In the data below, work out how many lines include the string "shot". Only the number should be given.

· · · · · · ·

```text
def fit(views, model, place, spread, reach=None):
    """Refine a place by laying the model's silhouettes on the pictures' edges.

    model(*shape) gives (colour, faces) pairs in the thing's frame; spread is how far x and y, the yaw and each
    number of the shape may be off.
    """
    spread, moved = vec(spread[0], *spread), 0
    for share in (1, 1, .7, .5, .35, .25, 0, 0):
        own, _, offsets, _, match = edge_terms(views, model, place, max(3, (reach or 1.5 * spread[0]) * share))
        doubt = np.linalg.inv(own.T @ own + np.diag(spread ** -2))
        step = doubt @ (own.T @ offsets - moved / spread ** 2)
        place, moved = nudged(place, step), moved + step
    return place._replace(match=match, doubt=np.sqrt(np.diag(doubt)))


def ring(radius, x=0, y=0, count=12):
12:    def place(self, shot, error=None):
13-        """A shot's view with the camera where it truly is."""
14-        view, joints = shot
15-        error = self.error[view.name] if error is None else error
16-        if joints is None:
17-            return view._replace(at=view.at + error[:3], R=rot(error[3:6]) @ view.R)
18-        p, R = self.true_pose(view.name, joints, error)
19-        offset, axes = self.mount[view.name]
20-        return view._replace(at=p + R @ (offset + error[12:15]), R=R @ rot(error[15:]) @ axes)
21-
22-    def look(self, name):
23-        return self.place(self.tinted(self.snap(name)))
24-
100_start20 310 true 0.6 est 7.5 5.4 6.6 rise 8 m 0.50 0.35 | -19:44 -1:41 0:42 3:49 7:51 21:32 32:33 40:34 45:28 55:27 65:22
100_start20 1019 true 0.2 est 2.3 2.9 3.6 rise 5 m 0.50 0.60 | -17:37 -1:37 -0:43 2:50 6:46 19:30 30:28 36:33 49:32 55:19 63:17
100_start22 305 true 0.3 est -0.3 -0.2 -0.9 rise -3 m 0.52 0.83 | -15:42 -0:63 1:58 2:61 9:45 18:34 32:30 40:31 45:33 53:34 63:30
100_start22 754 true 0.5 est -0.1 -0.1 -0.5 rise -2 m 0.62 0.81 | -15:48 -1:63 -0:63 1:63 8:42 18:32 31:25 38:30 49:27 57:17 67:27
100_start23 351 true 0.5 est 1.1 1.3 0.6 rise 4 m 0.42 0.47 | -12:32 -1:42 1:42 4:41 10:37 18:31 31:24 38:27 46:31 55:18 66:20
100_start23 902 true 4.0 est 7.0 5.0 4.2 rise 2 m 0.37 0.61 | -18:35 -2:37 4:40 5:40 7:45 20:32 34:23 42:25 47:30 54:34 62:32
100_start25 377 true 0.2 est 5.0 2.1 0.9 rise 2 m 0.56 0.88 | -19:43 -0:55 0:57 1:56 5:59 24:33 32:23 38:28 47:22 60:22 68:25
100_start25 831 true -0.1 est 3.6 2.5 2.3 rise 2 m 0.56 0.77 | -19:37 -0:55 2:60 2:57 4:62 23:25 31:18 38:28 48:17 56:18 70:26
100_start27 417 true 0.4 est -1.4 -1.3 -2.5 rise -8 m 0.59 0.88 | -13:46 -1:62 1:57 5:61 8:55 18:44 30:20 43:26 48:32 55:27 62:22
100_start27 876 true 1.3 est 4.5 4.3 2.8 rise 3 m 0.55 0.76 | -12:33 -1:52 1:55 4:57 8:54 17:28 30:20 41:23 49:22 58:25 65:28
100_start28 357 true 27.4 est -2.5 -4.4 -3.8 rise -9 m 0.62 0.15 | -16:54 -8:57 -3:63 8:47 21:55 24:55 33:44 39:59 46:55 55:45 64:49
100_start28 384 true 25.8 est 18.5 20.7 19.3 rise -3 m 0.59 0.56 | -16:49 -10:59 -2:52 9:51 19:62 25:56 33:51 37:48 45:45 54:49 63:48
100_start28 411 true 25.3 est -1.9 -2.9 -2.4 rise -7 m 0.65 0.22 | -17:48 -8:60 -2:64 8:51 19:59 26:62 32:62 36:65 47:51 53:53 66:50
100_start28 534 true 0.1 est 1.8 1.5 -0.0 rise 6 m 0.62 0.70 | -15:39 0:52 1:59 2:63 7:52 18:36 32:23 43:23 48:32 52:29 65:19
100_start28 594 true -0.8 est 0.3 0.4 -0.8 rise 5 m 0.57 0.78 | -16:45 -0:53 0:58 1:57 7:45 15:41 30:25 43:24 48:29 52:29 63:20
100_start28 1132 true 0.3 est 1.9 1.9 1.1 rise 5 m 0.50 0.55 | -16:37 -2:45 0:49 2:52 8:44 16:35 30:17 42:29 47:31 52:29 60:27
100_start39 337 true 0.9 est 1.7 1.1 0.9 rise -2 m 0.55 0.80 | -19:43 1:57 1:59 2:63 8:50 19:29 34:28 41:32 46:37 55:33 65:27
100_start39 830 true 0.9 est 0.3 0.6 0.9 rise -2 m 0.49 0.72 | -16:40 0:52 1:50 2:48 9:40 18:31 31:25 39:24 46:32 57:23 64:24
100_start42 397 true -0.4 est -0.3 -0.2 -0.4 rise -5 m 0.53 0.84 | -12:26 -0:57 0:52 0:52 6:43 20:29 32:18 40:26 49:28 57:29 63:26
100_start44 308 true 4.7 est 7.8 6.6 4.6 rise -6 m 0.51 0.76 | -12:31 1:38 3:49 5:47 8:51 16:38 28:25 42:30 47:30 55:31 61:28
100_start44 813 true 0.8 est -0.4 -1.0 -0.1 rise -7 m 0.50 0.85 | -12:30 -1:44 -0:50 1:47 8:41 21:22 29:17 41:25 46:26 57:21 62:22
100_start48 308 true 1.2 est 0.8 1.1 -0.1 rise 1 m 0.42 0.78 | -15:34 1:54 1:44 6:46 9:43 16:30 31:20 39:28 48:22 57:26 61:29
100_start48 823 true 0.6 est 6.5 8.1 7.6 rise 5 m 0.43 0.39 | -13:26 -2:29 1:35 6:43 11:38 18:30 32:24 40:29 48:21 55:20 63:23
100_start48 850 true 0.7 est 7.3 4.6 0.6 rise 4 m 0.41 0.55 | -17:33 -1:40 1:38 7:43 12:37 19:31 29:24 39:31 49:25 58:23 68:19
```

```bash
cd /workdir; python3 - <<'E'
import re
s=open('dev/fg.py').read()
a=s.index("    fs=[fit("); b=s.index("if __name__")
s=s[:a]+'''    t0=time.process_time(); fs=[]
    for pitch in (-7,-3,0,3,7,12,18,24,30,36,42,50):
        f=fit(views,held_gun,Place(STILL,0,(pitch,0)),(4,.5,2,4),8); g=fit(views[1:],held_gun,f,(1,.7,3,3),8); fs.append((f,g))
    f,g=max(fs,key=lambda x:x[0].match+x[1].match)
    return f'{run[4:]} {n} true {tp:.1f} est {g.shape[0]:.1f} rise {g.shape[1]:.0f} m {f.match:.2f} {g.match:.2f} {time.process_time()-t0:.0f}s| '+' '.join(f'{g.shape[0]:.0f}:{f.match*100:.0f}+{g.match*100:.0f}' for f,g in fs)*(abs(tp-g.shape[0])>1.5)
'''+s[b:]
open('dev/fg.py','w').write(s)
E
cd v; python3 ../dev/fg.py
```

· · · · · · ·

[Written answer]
3